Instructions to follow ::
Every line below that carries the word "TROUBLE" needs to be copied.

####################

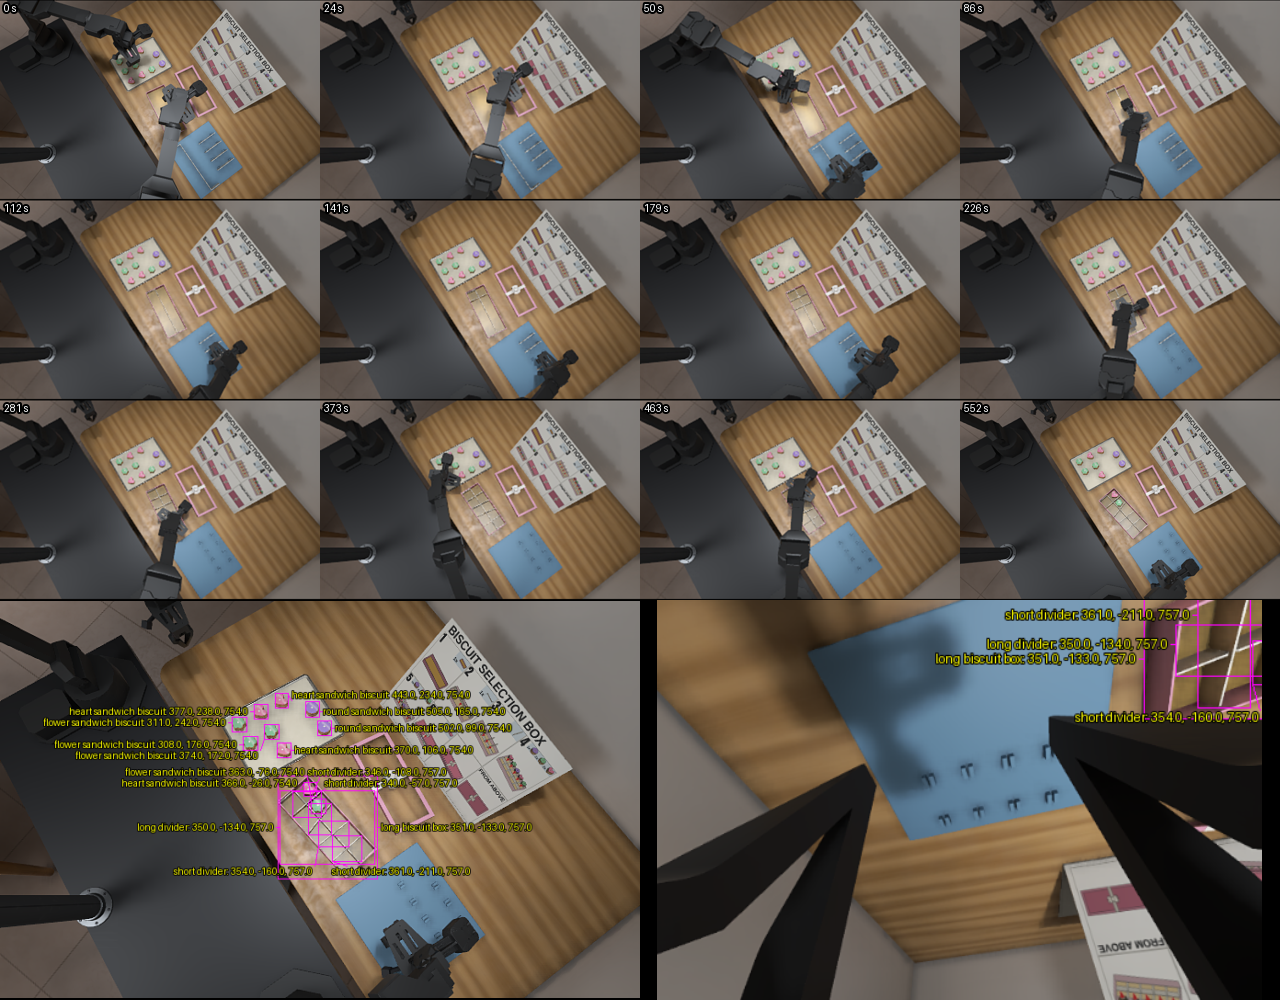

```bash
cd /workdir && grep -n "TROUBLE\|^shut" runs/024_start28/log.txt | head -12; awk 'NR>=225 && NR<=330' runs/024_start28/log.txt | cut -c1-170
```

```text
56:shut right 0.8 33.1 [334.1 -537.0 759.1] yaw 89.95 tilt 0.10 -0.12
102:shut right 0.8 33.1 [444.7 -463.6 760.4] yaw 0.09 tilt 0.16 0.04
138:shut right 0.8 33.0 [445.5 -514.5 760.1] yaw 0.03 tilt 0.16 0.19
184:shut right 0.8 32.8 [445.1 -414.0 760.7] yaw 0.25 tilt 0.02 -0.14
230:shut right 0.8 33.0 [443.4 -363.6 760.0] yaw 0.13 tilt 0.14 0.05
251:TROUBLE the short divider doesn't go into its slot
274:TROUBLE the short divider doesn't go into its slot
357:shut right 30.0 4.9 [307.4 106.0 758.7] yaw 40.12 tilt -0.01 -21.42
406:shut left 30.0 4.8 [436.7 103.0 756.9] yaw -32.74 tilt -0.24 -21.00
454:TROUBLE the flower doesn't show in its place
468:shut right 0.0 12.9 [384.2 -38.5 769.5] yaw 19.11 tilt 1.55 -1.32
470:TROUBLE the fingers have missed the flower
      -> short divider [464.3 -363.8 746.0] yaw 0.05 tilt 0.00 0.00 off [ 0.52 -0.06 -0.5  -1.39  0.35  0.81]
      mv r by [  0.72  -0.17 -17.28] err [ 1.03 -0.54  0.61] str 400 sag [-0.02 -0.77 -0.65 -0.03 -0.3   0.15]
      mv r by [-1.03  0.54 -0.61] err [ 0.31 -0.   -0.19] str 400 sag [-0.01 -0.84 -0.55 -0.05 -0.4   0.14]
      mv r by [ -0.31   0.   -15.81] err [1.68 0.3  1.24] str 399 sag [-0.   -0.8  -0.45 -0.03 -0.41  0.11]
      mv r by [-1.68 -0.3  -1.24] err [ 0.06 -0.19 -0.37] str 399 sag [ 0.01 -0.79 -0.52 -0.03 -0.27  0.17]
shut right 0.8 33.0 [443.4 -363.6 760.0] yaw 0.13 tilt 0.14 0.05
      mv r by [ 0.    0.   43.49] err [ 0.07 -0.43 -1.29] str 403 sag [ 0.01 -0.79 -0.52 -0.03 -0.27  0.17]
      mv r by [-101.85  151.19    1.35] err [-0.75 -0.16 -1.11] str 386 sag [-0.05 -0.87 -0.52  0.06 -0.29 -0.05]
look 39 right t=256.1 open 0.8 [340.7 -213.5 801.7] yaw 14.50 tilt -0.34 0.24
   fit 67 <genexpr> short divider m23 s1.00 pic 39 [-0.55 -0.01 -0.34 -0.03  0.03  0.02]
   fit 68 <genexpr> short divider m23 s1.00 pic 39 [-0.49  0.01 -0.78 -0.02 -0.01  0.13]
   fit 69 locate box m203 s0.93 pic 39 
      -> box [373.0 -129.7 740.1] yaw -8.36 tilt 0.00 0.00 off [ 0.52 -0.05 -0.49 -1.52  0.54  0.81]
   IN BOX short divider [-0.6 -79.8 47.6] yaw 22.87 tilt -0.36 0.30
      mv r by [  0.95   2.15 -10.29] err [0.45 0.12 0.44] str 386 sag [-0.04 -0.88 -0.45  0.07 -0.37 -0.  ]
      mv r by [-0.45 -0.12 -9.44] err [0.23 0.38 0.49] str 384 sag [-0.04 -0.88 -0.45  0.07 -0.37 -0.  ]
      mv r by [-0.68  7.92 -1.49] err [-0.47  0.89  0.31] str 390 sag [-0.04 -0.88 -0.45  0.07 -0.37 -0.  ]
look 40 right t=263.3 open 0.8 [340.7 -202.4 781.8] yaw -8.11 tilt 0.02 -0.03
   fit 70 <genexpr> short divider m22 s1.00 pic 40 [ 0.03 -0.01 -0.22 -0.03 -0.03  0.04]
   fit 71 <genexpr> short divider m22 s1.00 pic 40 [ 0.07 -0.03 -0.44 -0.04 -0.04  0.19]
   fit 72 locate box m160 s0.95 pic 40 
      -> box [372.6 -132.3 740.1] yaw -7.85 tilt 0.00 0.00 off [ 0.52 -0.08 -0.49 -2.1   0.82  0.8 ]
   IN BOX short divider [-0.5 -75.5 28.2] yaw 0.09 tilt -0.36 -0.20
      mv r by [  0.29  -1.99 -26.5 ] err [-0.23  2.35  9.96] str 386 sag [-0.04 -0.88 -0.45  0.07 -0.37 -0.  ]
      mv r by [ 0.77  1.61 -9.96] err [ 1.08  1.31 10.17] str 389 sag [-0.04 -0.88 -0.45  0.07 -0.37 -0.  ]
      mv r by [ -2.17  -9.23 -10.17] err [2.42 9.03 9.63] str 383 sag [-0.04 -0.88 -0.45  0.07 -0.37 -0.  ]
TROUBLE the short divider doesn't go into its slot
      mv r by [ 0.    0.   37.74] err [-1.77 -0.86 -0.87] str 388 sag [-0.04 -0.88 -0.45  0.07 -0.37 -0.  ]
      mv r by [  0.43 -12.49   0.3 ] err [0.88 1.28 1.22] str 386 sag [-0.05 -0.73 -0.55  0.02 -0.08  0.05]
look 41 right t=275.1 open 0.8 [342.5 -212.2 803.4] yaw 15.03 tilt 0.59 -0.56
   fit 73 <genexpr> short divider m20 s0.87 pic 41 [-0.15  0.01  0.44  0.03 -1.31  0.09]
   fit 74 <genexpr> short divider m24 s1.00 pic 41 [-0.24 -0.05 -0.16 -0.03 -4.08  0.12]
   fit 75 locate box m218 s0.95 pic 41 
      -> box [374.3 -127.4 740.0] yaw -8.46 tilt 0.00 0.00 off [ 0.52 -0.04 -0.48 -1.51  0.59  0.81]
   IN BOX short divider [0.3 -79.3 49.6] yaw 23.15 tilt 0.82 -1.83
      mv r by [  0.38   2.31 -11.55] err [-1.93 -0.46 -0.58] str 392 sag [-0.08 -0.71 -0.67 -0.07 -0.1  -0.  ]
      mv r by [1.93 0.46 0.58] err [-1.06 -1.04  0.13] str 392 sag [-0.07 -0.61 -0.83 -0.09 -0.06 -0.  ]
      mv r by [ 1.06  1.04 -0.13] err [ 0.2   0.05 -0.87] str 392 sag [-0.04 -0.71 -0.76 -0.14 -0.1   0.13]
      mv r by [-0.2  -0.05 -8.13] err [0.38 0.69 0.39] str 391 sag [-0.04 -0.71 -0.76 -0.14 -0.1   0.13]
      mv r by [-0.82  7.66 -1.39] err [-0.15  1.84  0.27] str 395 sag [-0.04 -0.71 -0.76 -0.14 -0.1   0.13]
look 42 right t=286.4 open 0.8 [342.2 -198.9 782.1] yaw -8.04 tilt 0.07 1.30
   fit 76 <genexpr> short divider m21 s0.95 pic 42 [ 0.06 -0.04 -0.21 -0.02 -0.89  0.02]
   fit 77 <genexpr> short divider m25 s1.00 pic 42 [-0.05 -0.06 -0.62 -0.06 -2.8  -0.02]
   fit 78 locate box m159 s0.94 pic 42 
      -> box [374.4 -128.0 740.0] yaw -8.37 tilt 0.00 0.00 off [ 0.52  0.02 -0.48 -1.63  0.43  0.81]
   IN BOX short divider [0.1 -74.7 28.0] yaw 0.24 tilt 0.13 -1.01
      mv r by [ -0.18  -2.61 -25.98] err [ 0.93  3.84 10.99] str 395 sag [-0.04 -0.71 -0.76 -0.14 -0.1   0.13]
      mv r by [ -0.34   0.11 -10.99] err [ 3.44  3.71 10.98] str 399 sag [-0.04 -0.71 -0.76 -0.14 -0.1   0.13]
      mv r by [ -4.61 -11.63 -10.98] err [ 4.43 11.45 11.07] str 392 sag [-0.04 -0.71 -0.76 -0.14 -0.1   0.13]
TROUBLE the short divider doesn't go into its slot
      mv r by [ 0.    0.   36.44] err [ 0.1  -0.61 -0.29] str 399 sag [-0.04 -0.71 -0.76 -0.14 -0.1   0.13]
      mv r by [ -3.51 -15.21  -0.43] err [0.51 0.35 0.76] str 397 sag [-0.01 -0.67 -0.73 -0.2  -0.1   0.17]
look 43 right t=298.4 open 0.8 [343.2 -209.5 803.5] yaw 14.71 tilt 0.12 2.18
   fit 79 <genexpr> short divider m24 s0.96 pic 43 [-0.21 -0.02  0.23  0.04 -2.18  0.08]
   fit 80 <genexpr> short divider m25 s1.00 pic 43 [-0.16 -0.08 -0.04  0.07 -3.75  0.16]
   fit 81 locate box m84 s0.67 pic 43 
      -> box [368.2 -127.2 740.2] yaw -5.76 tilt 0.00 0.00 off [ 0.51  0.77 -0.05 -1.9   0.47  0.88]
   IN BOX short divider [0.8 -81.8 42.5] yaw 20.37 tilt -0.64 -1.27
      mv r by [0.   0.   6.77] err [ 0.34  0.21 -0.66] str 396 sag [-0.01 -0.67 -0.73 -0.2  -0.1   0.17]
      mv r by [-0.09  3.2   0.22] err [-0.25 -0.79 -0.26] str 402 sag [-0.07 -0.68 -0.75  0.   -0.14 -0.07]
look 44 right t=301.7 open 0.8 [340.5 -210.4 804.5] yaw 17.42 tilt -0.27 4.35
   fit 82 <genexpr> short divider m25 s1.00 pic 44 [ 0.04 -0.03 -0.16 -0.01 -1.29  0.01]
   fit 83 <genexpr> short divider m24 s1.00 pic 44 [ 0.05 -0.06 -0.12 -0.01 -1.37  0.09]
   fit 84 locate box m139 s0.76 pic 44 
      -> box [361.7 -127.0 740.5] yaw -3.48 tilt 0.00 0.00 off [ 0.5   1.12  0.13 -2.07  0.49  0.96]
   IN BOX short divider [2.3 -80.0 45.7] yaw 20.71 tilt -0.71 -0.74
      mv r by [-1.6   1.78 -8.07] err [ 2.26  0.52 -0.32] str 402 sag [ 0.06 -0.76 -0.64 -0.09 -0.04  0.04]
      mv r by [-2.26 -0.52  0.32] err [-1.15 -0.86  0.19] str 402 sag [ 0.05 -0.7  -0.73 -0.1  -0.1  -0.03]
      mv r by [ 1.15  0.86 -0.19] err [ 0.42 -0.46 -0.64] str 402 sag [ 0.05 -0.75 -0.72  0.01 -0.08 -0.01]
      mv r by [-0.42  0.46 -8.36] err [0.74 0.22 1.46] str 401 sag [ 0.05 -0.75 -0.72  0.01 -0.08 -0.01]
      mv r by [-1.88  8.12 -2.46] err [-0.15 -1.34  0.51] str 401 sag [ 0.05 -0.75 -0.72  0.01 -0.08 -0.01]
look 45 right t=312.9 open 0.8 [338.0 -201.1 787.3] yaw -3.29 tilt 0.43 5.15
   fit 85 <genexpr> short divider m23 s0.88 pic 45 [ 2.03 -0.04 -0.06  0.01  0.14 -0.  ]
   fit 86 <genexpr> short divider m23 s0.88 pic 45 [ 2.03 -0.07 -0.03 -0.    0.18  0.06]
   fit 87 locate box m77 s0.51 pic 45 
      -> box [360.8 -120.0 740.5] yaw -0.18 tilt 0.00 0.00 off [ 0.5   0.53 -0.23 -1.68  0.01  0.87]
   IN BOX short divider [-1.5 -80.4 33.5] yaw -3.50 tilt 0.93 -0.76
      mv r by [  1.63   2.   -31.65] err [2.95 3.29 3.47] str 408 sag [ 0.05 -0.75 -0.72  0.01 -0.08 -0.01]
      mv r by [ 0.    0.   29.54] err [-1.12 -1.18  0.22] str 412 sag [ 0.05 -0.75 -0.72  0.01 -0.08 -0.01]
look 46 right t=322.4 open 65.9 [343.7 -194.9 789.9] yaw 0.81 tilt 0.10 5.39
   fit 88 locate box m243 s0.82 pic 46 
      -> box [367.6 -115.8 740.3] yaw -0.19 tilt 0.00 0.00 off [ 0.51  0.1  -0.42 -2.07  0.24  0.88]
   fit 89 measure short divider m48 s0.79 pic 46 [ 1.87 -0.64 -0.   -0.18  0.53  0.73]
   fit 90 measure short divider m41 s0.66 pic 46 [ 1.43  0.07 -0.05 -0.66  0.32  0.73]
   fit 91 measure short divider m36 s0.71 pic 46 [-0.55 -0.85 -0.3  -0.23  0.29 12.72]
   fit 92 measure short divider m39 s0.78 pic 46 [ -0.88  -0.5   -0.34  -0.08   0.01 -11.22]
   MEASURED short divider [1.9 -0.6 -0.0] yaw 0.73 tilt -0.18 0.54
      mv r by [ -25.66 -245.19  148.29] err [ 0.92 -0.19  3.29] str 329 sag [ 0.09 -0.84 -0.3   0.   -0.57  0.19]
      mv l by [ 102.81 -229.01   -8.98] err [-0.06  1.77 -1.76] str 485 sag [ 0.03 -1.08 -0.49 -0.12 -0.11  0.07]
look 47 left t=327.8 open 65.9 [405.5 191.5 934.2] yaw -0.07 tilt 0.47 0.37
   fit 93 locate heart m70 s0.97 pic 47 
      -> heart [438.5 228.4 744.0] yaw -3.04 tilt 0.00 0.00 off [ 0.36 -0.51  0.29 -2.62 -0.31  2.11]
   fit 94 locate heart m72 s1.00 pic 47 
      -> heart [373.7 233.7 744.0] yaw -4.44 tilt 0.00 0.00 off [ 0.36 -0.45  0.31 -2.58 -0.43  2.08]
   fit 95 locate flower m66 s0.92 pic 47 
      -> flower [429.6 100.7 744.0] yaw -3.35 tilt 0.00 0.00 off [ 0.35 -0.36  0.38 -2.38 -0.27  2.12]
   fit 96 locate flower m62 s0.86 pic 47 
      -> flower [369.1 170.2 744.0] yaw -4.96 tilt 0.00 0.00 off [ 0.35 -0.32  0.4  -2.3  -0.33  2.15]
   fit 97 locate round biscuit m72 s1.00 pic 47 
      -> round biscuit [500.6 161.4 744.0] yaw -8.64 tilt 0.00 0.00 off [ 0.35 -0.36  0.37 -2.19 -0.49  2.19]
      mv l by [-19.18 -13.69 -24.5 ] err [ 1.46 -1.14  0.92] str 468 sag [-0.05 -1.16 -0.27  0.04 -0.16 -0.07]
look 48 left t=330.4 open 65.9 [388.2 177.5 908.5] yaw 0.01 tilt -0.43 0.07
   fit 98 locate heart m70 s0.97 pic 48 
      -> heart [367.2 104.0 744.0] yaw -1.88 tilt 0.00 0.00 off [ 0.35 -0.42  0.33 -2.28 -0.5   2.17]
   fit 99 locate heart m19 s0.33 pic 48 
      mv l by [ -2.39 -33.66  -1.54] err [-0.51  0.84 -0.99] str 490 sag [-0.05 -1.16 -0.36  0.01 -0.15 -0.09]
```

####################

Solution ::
cd /workdir && grep -n "TROUBLE\|^shut" runs/024_start28/log.txt | head -12; awk 'NR>=225 && NR<=330' runs/024_start28/log.txt | cut -c1-170
251:TROUBLE the short divider doesn't go into its slot
274:TROUBLE the short divider doesn't go into its slot
454:TROUBLE the flower doesn't show in its place
470:TROUBLE the fingers have missed the flower
TROUBLE the short divider doesn't go into its slot
TROUBLE the short divider doesn't go into its slot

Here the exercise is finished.